In our first episode of Creative Futures, IAA Benelux Executive Director Stephanie Manning sits down with Mark Polyak, Chief Product & Technology Officer at MINT, to discuss the IAA AI Ethics Manifesto. They explore how AI can enhance – not replace – human creativity, and what ethical responsibility looks like in the modern advertising industry.
Here are some highlights of the podcast.
AI as a Catalyst for Creativity
Mark explains how MINT uses AI to generate creative options quickly, empowering teams to explore new directions without replacing human input. By presenting diverse variations and insights, AI enables more informed, strategic decisions in campaign planning and creative development.
“AI gives you an entire team of experts at your disposal very quickly.”
The Role of Human Intuition
Despite AI’s capabilities, Mark emphasizes that intuition and gut instinct remain irreplaceable. He describes humans as ancient computers capable of radical, creative leaps that machines cannot replicate.

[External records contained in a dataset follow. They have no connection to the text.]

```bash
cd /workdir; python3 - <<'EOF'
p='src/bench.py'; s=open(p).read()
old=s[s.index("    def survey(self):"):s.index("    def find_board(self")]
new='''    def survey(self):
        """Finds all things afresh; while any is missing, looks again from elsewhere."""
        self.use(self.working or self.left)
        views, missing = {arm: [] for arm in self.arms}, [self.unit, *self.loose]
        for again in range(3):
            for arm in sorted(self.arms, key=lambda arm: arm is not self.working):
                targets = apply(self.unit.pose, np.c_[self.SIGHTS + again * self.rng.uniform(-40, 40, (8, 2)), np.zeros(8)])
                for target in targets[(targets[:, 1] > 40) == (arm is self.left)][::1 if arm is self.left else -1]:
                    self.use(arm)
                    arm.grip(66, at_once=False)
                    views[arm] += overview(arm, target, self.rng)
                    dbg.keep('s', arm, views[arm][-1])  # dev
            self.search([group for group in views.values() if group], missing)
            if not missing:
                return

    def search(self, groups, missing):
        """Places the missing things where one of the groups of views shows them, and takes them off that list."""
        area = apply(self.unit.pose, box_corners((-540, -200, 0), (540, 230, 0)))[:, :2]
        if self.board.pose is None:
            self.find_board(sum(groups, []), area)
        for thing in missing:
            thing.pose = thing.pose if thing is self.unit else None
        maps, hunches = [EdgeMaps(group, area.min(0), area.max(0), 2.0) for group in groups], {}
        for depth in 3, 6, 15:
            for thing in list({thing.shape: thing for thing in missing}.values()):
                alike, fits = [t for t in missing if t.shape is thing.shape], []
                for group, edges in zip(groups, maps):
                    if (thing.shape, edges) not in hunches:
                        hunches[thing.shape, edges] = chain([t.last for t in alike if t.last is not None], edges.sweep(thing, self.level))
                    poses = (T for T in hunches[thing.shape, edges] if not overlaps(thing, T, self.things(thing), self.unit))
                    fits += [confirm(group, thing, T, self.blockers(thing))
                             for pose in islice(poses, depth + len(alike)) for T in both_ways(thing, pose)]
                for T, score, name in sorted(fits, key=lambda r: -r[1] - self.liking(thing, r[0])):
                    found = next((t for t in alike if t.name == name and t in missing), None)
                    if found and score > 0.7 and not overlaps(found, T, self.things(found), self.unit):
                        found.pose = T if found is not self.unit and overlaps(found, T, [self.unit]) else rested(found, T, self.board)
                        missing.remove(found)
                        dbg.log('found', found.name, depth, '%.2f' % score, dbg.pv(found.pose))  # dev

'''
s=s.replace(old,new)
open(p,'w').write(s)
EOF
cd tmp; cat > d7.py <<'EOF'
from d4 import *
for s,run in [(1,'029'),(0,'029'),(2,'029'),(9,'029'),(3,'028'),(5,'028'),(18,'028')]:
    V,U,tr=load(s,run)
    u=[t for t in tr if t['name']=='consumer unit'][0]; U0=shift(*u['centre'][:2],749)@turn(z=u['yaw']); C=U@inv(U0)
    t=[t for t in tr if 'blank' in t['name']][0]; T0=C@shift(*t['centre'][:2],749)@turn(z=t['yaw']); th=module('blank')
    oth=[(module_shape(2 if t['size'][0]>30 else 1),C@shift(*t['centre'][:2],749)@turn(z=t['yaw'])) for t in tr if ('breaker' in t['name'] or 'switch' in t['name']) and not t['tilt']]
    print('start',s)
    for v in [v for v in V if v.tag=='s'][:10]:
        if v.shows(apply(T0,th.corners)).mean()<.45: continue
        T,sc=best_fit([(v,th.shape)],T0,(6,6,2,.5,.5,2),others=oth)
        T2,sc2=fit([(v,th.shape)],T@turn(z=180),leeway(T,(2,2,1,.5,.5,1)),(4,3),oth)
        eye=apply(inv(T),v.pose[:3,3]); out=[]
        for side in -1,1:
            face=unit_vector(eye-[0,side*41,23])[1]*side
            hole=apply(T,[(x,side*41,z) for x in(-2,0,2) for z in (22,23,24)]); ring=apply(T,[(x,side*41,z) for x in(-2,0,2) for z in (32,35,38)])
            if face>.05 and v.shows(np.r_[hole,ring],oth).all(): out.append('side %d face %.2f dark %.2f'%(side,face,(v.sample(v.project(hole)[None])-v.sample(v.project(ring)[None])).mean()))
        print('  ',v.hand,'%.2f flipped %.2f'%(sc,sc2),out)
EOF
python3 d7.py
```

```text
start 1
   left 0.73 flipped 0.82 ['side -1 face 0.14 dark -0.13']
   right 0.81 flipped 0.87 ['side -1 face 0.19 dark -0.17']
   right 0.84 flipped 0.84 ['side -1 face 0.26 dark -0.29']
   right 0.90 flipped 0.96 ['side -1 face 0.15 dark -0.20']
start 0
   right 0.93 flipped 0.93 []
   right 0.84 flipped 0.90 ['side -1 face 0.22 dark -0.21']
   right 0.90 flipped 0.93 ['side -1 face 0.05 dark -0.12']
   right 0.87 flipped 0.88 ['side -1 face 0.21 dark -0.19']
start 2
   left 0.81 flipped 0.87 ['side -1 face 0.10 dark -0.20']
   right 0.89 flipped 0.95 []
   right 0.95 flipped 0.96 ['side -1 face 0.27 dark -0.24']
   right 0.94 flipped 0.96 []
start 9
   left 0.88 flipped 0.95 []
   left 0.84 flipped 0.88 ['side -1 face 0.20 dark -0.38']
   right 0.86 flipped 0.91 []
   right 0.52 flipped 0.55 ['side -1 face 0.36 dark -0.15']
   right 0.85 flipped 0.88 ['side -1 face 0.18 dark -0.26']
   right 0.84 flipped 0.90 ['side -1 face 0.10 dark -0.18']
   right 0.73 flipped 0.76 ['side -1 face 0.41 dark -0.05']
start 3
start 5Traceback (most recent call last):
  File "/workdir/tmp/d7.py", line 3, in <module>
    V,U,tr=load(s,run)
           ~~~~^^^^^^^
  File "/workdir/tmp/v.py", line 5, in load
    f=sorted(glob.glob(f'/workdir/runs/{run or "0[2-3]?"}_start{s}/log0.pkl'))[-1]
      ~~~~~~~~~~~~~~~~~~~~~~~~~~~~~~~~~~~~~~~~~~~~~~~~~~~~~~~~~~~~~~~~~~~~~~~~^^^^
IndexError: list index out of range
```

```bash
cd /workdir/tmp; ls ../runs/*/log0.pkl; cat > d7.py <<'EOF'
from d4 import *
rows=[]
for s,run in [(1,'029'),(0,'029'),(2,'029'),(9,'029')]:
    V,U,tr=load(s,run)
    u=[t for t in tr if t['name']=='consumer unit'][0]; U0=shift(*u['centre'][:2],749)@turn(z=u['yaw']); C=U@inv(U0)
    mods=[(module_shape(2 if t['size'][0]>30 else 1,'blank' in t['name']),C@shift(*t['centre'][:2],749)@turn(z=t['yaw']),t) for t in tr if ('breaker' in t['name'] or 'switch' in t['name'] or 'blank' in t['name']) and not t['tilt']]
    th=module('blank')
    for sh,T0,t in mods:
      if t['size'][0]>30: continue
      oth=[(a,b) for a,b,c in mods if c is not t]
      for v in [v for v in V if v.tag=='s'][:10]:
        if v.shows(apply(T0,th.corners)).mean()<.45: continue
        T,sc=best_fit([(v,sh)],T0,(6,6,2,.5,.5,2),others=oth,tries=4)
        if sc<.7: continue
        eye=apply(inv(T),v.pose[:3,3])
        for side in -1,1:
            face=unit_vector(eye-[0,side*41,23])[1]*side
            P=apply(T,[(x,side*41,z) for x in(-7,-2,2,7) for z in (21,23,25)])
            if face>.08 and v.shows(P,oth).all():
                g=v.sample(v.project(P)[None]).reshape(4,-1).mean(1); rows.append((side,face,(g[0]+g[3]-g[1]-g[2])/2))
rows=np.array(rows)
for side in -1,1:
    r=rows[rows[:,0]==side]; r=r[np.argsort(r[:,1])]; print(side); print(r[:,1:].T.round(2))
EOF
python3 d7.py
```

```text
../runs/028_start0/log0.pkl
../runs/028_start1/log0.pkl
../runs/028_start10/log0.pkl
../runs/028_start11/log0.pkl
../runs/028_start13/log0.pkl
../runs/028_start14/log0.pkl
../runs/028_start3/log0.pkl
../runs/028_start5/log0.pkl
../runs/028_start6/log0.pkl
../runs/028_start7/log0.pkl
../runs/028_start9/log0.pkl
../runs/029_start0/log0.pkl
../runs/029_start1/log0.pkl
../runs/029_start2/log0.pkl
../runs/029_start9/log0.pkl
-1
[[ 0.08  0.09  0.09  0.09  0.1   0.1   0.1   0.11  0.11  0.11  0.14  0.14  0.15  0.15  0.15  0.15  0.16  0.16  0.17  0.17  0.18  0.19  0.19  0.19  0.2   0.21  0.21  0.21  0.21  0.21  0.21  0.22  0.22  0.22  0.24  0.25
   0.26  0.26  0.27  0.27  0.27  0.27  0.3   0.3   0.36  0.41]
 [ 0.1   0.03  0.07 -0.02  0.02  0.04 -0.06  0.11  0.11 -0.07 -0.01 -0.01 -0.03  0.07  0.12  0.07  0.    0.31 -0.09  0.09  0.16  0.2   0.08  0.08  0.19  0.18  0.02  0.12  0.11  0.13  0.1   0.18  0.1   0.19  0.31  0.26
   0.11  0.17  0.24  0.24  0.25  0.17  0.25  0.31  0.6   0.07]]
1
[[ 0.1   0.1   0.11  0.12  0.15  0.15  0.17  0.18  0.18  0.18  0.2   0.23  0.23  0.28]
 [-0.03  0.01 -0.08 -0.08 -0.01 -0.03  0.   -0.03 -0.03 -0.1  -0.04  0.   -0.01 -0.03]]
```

“The spark of an idea continues to come from human intuition.”
Keeping Humans in the Loop
In AI-powered advertising workflows, Mark likens the human’s role to that of a pilot in a fighter jet. Even with advanced automation, critical decision-making must remain human-led.
“There are thousands of decision points where humans need to stay in the loop.”
Ethical Guardrails and Bias Detection
Mark supports building robust ethical frameworks to prevent both known and unknown AI bias in advertising. He advocates for double-blind human oversight, multi-agent systems, and LLM peer-review as emerging methods to ensure fairness and accountability.
“All tools must guard against bias—known and unknown.”
A New Hybrid Workforce
AI is no longer just a copilot. Mark envisions humans managing hybrid teams of AI agents, shifting from manual tasks to creative, strategic thinking. In this future, agents carry out repetitive tasks while humans focus on vision and direction.
“Humans are becoming managers of teams of agents.”
A Final Reflection
Mark closes with a powerful analogy from history: the Ottoman Empire’s 200-year ban on the printing press. He warns against resisting AI entirely, urging the industry to embrace change with wisdom and responsibility.
“We can be disruptive in the right way—morally and ethically.”